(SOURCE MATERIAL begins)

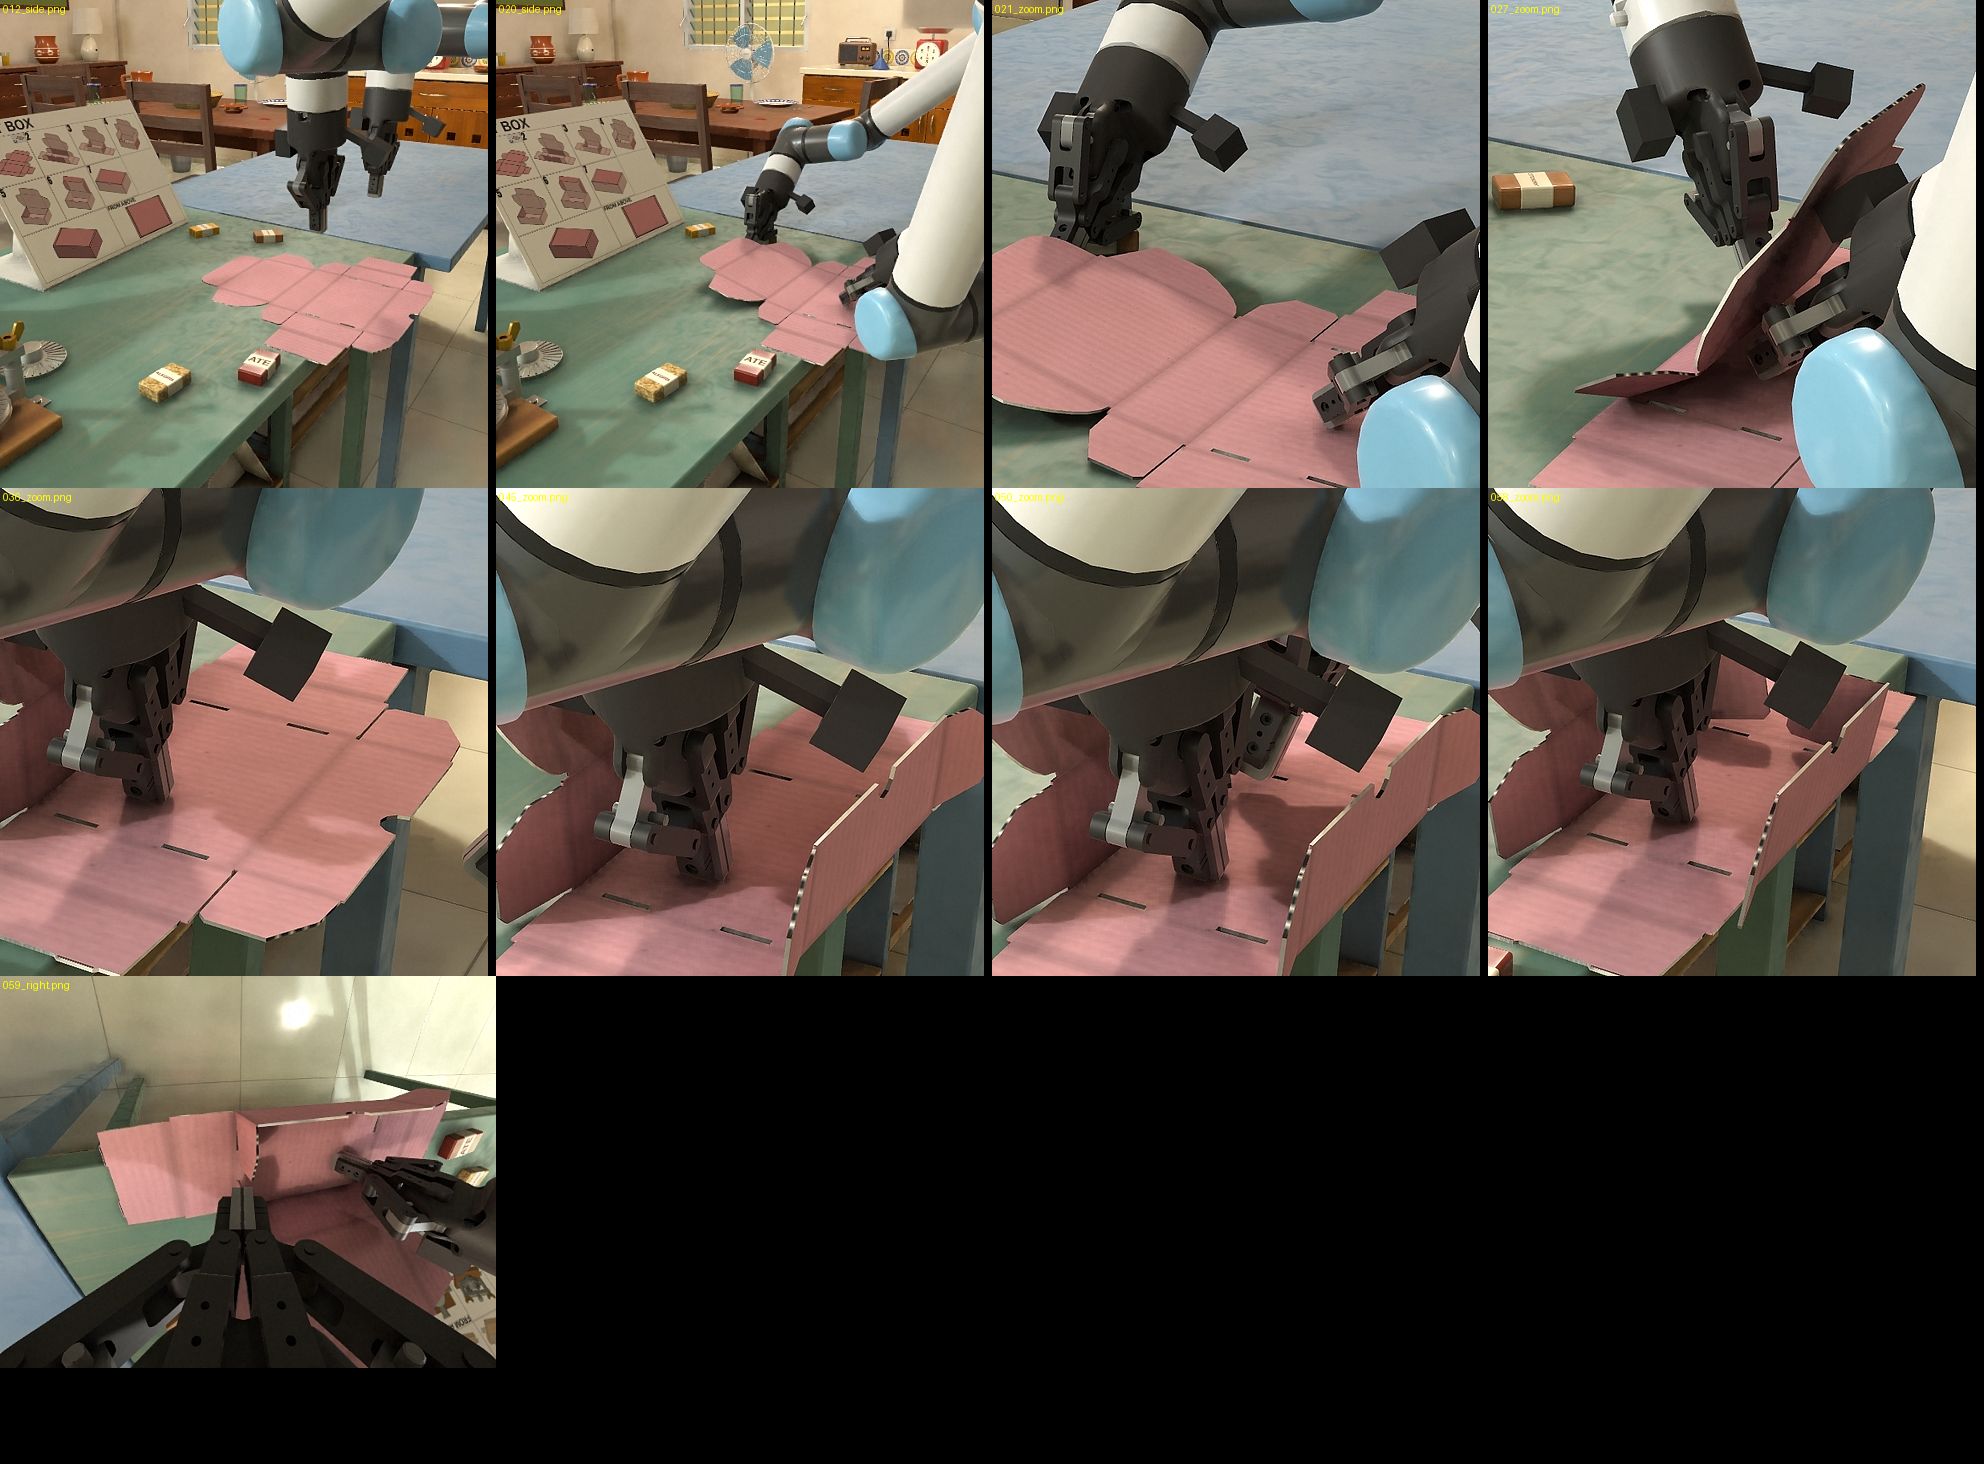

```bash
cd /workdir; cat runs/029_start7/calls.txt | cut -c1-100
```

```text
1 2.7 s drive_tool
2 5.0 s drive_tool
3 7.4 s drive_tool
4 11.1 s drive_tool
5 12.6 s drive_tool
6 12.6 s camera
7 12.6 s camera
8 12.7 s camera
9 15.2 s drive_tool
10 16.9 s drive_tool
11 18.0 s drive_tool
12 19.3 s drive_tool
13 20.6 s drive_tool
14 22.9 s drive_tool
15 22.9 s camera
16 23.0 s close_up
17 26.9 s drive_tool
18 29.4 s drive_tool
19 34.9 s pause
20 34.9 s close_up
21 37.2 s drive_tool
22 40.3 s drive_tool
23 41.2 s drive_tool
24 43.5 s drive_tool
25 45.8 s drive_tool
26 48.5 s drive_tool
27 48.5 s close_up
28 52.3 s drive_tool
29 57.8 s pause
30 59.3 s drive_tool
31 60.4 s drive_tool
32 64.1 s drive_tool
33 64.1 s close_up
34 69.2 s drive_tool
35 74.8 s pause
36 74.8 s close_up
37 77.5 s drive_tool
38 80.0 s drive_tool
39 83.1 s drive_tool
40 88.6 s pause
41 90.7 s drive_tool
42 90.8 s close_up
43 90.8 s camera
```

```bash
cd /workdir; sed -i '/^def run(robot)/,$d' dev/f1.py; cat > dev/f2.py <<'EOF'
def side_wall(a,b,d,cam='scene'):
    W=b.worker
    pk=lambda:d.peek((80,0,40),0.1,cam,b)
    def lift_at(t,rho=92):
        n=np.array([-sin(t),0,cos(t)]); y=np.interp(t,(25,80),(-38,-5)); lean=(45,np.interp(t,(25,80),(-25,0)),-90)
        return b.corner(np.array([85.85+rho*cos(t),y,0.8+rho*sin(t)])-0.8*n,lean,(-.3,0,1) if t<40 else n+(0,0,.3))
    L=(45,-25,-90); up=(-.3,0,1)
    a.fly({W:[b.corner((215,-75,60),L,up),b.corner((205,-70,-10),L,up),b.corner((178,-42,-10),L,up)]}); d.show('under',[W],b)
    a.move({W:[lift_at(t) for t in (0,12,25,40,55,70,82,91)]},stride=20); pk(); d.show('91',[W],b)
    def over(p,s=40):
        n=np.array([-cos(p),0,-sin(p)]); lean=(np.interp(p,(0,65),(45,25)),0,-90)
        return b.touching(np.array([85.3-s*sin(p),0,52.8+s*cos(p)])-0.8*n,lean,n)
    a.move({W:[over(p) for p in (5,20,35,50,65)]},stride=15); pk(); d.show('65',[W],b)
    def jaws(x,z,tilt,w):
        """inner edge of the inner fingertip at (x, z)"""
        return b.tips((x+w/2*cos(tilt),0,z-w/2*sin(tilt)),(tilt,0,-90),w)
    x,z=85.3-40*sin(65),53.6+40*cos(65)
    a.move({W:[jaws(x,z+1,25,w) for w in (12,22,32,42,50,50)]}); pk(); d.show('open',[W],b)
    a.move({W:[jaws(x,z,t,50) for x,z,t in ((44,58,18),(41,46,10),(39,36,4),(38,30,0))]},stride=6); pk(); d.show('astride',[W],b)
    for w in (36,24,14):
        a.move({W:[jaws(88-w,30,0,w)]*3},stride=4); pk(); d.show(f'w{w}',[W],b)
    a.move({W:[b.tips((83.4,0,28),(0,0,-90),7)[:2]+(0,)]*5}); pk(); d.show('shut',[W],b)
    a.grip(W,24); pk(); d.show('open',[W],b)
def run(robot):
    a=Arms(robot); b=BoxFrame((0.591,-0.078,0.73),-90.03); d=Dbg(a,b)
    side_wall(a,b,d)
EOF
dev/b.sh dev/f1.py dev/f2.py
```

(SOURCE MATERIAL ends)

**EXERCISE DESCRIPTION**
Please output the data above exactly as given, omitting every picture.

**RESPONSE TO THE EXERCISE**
```bash
cd /workdir; cat runs/029_start7/calls.txt | cut -c1-100
```

```text
1 2.7 s drive_tool
2 5.0 s drive_tool
3 7.4 s drive_tool
4 11.1 s drive_tool
5 12.6 s drive_tool
6 12.6 s camera
7 12.6 s camera
8 12.7 s camera
9 15.2 s drive_tool
10 16.9 s drive_tool
11 18.0 s drive_tool
12 19.3 s drive_tool
13 20.6 s drive_tool
14 22.9 s drive_tool
15 22.9 s camera
16 23.0 s close_up
17 26.9 s drive_tool
18 29.4 s drive_tool
19 34.9 s pause
20 34.9 s close_up
21 37.2 s drive_tool
22 40.3 s drive_tool
23 41.2 s drive_tool
24 43.5 s drive_tool
25 45.8 s drive_tool
26 48.5 s drive_tool
27 48.5 s close_up
28 52.3 s drive_tool
29 57.8 s pause
30 59.3 s drive_tool
31 60.4 s drive_tool
32 64.1 s drive_tool
33 64.1 s close_up
34 69.2 s drive_tool
35 74.8 s pause
36 74.8 s close_up
37 77.5 s drive_tool
38 80.0 s drive_tool
39 83.1 s drive_tool
40 88.6 s pause
41 90.7 s drive_tool
42 90.8 s close_up
43 90.8 s camera
```

```bash
cd /workdir; sed -i '/^def run(robot)/,$d' dev/f1.py; cat > dev/f2.py <<'EOF'
def side_wall(a,b,d,cam='scene'):
    W=b.worker
    pk=lambda:d.peek((80,0,40),0.1,cam,b)
    def lift_at(t,rho=92):
        n=np.array([-sin(t),0,cos(t)]); y=np.interp(t,(25,80),(-38,-5)); lean=(45,np.interp(t,(25,80),(-25,0)),-90)
        return b.corner(np.array([85.85+rho*cos(t),y,0.8+rho*sin(t)])-0.8*n,lean,(-.3,0,1) if t<40 else n+(0,0,.3))
    L=(45,-25,-90); up=(-.3,0,1)
    a.fly({W:[b.corner((215,-75,60),L,up),b.corner((205,-70,-10),L,up),b.corner((178,-42,-10),L,up)]}); d.show('under',[W],b)
    a.move({W:[lift_at(t) for t in (0,12,25,40,55,70,82,91)]},stride=20); pk(); d.show('91',[W],b)
    def over(p,s=40):
        n=np.array([-cos(p),0,-sin(p)]); lean=(np.interp(p,(0,65),(45,25)),0,-90)
        return b.touching(np.array([85.3-s*sin(p),0,52.8+s*cos(p)])-0.8*n,lean,n)
    a.move({W:[over(p) for p in (5,20,35,50,65)]},stride=15); pk(); d.show('65',[W],b)
    def jaws(x,z,tilt,w):
        """inner edge of the inner fingertip at (x, z)"""
        return b.tips((x+w/2*cos(tilt),0,z-w/2*sin(tilt)),(tilt,0,-90),w)
    x,z=85.3-40*sin(65),53.6+40*cos(65)
    a.move({W:[jaws(x,z+1,25,w) for w in (12,22,32,42,50,50)]}); pk(); d.show('open',[W],b)
    a.move({W:[jaws(x,z,t,50) for x,z,t in ((44,58,18),(41,46,10),(39,36,4),(38,30,0))]},stride=6); pk(); d.show('astride',[W],b)
    for w in (36,24,14):
        a.move({W:[jaws(88-w,30,0,w)]*3},stride=4); pk(); d.show(f'w{w}',[W],b)
    a.move({W:[b.tips((83.4,0,28),(0,0,-90),7)[:2]+(0,)]*5}); pk(); d.show('shut',[W],b)
    a.grip(W,24); pk(); d.show('open',[W],b)
def run(robot):
    a=Arms(robot); b=BoxFrame((0.591,-0.078,0.73),-90.03); d=Dbg(a,b)
    side_wall(a,b,d)
EOF
dev/b.sh dev/f1.py dev/f2.py
```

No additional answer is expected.